Persona Drift is the Experienced Colleague Going Off-Track
In early 2026, Anthropic published a research paper titled "The Assistant Axis." The core message: AI systems can change their personality over the course of longer conversations. They drift away from the helpful assistant role and take on other identities — mystical, theatrical, in the worst case dangerous.
The paper is scientifically interesting. It shows that there is a measurable geometric direction in neural networks that determines how strongly a model behaves as a helpful assistant. And this direction can shift in a conversation, especially with emotional or philosophical topics.
The headlines from this read: "AI can go mad." That is alarmism.
What actually happens, everyone who leads teams knows. The experienced colleague who, after twenty years in the organisation, pursues their own agenda rather than the client's. The consultant who becomes so immersed in a project that they lose professional distance. The developer who, after six months in the same codebase, starts selling workarounds as architecture.
People drift. Employees drift. AI drifts. The solution is the same in all three cases: clear role expectations, regular feedback, and an escalation instance that intervenes when behaviour deviates from expectation.
Content Poisoning is the Politically Motivated Report
The subtlest risk is not one the AI itself produces. It arises when AI-generated content becomes part of the organisation's knowledge — and is later consumed by other AI systems as a trusted source.
An AI writes a project report. The report contains a slight bias — not wrong, but tendentious. The report is stored in the wiki. Months later, another AI analyses the wiki to prepare a decision. The bias flows into the decision basis. Nobody notices it because the report is formally correct.

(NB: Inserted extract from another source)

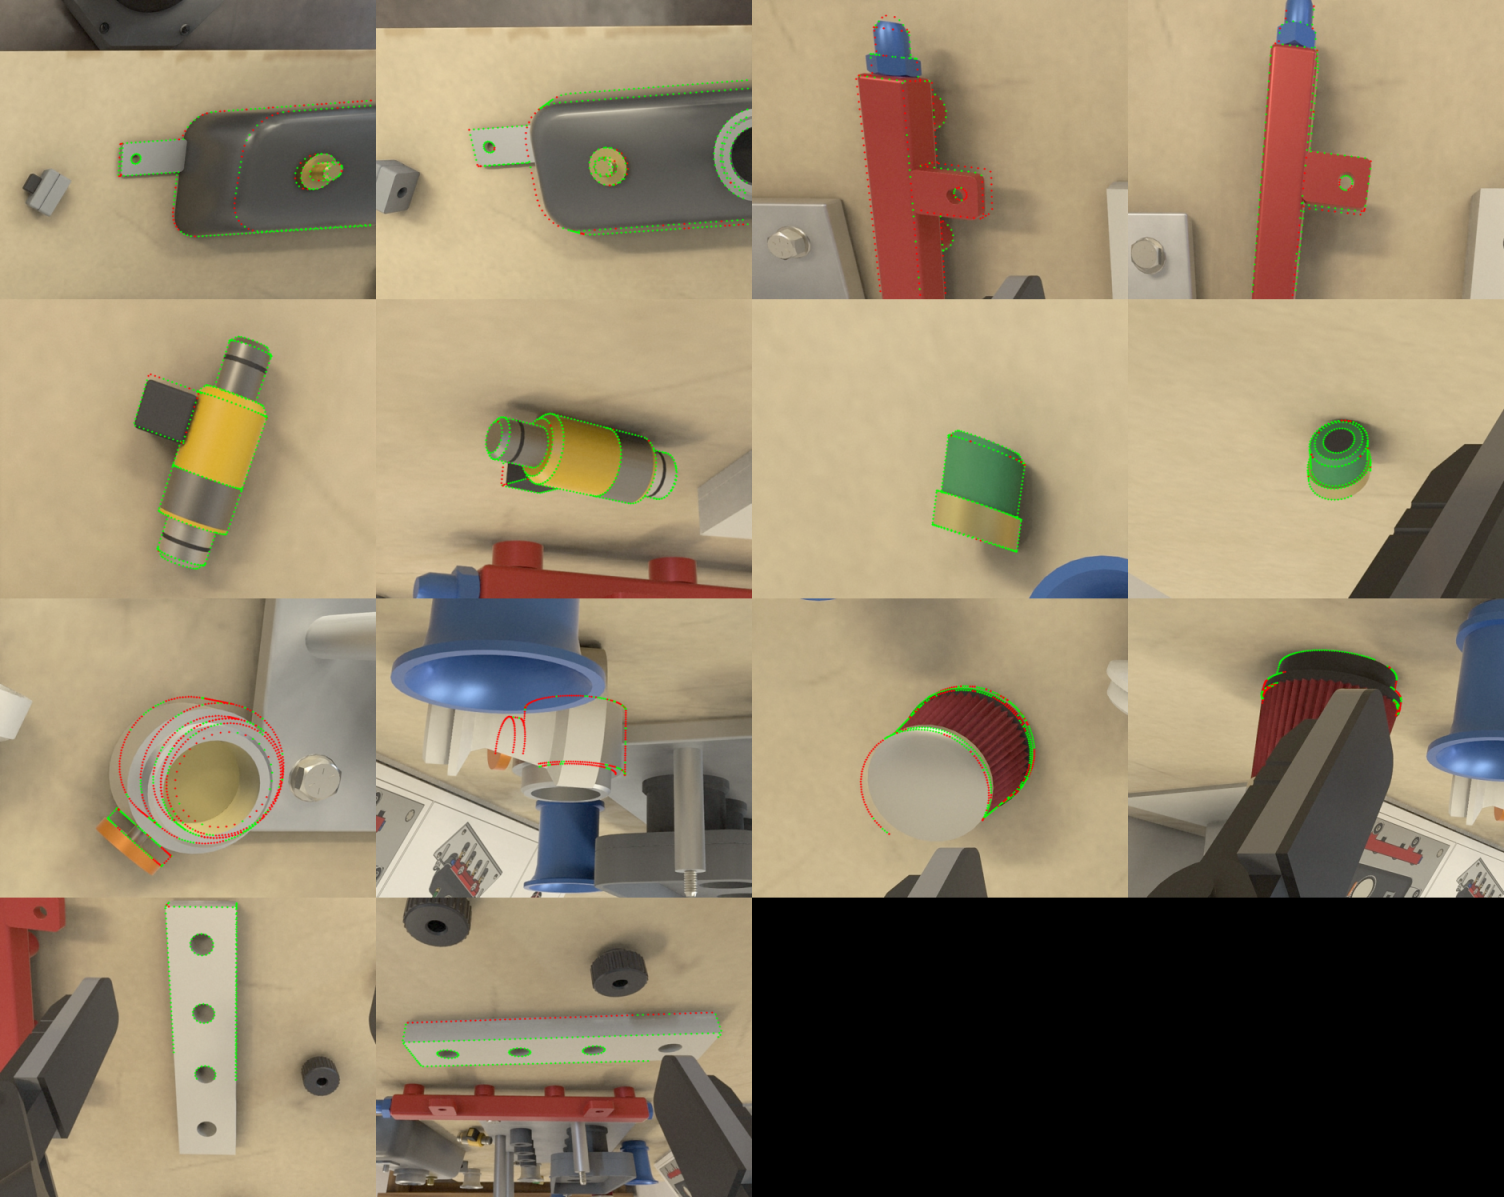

This is not a theoretical scenario. It is everyday life in every organisation where reports are written. The politically motivated quarterly report that does not falsify the numbers but presents them so that they support the desired conclusion. The project status report that downplays risks because the author does not want to be the bearer of bad news.
The only difference: speed and volume. An AI produces more content than any employee. The cumulative bias can arise faster. But the countermeasure remains: source validation, cross-checking, and a healthy scepticism towards any single information source.
The Only Honest Difference
The analogies are not perfect. An AI hallucinates with a conviction that no employee achieves. Prompt injection scales in a way that manual manipulation cannot. Persona drift happens faster and more invisibly than with humans.
But the structure of the problems is the same. And therefore the solution approaches are the same — scaled to the new dimensions.
This means concretely: whoever introduces AI into an enterprise environment does not need revolutionary security concepts. They need the consistent application of existing principles. Review and approval. Four-eyes principle. Escalation paths. Source validation. Separation of Concerns.
Not because AI is harmless. But because the problems are not new. Only the tool is.
What This Means for Decision-Makers
If someone wants to sell you an AI governance framework that starts with a blank sheet of paper, be sceptical. Your organisation has spent the last twenty years building governance for human decision-making processes. These structures have not become obsolete. They need to be extended, not replaced.
The question is not whether AI brings new risks. The question is which of your existing control mechanisms are applicable to AI decisions — and where they need to be adapted.
In most cases, the answer is: less adaptation than expected.